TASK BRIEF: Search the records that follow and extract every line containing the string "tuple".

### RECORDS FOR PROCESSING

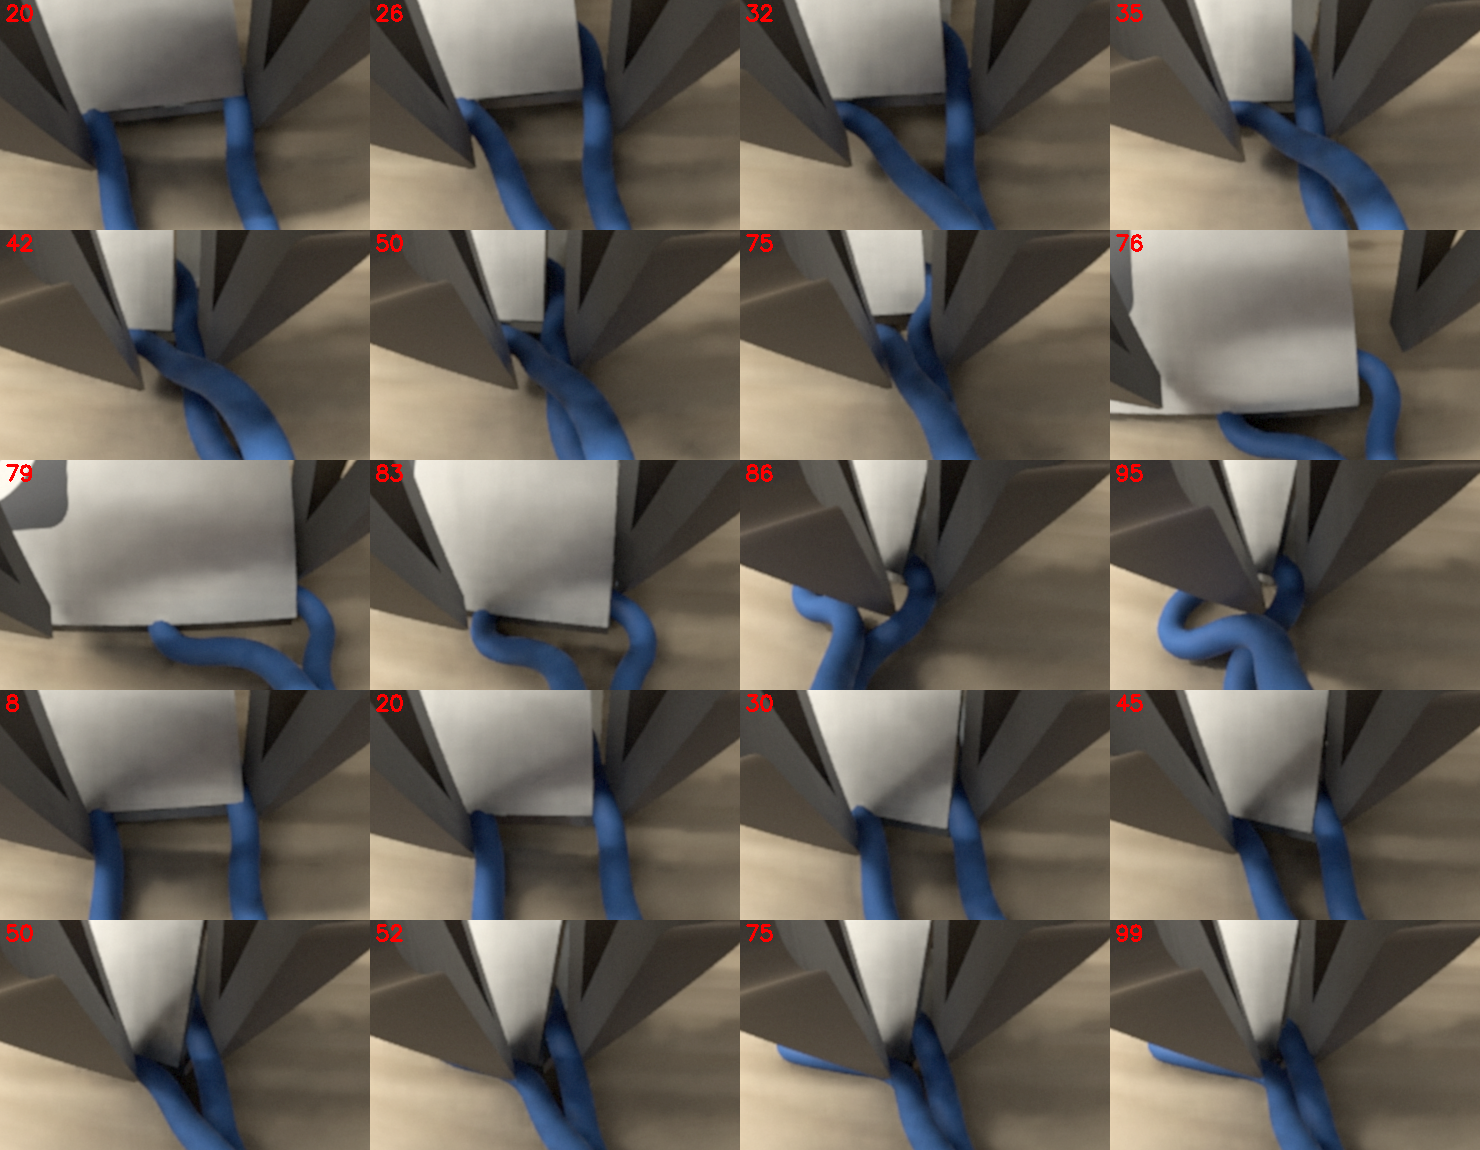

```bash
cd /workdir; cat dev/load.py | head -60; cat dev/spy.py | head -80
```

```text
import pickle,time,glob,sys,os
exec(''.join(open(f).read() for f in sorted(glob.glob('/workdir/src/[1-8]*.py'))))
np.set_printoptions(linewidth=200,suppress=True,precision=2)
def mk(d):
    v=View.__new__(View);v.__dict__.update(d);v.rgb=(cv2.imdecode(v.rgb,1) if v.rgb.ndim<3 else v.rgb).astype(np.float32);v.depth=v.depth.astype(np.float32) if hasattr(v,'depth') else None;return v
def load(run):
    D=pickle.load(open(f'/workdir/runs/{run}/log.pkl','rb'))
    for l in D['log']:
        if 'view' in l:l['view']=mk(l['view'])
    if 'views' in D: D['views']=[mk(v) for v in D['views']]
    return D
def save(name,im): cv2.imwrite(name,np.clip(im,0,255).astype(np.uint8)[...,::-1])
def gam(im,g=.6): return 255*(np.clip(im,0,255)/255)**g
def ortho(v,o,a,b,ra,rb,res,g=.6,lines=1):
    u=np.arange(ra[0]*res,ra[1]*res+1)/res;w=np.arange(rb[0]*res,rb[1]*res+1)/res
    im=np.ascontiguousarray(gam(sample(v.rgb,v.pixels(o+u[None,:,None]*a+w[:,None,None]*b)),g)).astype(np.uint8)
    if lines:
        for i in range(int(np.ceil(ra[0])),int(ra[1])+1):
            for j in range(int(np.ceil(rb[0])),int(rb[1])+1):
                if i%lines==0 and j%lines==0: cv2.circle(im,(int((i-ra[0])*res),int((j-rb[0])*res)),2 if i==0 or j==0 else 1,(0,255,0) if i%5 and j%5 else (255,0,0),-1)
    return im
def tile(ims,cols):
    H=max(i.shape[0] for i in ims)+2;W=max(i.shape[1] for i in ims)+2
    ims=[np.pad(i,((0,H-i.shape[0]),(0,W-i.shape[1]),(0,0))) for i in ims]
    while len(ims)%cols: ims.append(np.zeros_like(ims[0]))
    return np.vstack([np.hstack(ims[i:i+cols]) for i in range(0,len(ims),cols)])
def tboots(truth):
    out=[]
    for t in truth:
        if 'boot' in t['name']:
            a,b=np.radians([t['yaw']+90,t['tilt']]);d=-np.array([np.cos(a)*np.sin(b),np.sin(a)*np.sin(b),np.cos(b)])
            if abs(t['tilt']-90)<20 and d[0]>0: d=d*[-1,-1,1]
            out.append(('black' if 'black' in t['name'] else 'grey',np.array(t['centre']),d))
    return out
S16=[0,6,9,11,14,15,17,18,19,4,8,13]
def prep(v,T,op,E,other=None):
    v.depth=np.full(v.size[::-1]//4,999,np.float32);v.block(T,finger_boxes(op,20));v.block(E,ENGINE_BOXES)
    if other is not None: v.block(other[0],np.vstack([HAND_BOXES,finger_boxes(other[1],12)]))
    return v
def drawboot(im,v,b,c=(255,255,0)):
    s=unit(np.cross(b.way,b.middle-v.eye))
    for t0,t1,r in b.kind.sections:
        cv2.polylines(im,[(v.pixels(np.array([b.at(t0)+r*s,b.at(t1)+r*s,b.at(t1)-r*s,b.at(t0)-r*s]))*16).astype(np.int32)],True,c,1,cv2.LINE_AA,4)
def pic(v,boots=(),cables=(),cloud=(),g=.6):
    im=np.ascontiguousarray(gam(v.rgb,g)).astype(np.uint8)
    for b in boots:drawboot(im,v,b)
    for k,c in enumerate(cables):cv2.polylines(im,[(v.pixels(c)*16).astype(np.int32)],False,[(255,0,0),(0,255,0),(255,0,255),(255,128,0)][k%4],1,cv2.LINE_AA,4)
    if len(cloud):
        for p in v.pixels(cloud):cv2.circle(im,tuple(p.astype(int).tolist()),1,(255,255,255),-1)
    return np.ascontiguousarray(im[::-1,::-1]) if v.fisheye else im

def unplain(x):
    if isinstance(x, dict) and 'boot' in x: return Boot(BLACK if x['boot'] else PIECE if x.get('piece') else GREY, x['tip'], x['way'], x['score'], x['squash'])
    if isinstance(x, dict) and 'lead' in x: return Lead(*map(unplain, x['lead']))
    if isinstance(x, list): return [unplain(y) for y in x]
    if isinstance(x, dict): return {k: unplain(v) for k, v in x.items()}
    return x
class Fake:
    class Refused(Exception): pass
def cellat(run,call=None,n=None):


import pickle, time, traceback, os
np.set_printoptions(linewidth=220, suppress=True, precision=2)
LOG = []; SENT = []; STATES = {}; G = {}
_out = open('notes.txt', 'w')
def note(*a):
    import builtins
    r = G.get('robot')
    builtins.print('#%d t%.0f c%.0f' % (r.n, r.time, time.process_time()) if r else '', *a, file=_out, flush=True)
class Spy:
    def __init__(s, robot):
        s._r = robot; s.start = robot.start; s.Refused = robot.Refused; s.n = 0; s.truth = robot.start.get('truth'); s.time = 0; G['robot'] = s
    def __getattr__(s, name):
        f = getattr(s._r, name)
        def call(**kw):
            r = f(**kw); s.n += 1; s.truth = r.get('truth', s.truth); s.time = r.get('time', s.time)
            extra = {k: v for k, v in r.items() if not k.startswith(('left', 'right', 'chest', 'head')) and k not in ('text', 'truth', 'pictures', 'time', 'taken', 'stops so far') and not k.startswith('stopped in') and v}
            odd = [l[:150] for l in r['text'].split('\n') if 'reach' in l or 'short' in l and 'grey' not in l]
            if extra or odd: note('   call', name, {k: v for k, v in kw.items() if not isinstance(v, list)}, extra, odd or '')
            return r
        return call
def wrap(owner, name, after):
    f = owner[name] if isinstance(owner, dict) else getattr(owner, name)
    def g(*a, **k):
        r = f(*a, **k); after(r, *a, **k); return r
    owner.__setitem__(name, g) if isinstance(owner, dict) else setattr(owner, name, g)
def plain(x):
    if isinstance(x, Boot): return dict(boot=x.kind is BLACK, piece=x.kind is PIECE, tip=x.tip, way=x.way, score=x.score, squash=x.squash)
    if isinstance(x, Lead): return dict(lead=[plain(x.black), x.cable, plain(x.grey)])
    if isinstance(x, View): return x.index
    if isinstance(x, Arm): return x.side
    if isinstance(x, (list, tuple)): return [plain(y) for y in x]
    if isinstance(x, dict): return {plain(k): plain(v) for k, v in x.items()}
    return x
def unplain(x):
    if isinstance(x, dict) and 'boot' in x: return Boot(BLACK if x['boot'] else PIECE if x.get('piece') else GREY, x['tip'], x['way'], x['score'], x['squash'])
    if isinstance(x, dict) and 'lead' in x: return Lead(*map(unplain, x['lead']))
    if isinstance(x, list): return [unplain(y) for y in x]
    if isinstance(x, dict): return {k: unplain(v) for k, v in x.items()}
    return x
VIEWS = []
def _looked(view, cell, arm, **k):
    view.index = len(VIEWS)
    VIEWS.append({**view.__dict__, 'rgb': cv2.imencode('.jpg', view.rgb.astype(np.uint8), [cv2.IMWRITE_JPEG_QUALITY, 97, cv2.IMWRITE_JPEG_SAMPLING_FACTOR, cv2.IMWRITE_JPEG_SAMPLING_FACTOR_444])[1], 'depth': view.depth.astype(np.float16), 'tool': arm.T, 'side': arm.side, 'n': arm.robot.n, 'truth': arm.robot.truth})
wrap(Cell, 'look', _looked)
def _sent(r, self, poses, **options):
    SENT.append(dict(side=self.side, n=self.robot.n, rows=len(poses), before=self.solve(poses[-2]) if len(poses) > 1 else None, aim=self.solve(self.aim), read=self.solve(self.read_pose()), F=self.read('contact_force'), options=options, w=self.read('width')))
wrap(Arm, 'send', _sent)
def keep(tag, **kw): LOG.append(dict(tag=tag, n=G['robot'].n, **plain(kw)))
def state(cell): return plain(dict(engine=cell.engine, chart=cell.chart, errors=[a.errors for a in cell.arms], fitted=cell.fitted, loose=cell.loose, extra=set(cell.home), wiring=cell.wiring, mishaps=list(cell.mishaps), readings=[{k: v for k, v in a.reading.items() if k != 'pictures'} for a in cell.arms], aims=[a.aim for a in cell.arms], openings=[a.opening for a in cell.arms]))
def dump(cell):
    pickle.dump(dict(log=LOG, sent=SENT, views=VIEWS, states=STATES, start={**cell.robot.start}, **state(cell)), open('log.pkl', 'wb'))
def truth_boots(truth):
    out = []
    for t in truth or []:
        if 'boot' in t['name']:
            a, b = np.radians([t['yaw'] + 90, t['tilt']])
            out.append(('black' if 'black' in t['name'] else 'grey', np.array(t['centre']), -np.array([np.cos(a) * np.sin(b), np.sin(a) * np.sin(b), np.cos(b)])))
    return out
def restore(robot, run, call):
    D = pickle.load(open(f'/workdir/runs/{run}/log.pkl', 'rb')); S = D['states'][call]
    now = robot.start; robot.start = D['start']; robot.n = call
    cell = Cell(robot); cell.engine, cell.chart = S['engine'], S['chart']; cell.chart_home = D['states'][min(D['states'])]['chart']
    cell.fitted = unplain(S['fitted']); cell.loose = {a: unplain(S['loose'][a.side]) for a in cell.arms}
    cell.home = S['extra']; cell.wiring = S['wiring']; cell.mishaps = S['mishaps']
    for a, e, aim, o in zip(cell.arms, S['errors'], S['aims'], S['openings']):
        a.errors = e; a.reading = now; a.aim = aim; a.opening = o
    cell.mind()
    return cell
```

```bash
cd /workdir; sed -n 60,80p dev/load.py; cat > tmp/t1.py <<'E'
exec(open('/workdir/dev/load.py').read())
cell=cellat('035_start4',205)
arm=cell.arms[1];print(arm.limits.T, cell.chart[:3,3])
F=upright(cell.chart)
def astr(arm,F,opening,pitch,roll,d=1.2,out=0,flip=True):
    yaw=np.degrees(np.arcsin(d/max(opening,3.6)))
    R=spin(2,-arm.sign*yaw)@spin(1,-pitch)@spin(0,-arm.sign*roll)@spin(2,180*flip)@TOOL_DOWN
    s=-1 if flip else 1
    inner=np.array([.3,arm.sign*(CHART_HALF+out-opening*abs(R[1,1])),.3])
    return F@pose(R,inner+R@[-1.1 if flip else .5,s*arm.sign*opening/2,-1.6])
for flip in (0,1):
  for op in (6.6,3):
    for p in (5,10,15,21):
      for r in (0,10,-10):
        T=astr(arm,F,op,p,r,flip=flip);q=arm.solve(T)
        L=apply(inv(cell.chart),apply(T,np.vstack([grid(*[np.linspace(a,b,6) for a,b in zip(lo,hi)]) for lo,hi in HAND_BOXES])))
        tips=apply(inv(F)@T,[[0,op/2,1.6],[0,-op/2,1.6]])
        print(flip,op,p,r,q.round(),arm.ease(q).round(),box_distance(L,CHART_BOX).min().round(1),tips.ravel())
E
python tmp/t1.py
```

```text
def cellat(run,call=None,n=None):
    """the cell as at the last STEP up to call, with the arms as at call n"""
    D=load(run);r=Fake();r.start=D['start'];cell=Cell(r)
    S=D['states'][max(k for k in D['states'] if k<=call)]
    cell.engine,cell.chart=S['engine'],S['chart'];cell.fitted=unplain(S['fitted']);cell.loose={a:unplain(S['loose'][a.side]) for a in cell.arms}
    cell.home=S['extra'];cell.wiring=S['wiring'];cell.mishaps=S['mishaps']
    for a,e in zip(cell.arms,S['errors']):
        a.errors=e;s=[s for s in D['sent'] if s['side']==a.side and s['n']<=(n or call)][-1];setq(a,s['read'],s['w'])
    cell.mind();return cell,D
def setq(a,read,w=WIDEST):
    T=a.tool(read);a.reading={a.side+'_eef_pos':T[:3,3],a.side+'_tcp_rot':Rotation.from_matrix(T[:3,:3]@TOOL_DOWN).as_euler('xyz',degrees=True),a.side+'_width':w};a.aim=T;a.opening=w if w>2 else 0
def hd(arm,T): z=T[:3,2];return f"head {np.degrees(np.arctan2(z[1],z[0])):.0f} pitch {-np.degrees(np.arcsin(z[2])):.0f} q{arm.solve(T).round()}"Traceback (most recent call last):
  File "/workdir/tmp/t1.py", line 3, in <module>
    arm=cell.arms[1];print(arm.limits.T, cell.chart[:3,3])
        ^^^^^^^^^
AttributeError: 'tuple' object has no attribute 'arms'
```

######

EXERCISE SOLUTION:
        for p in v.pixels(cloud):cv2.circle(im,tuple(p.astype(int).tolist()),1,(255,255,255),-1)
    if isinstance(x, (list, tuple)): return [plain(y) for y in x]
AttributeError: 'tuple' object has no attribute 'arms'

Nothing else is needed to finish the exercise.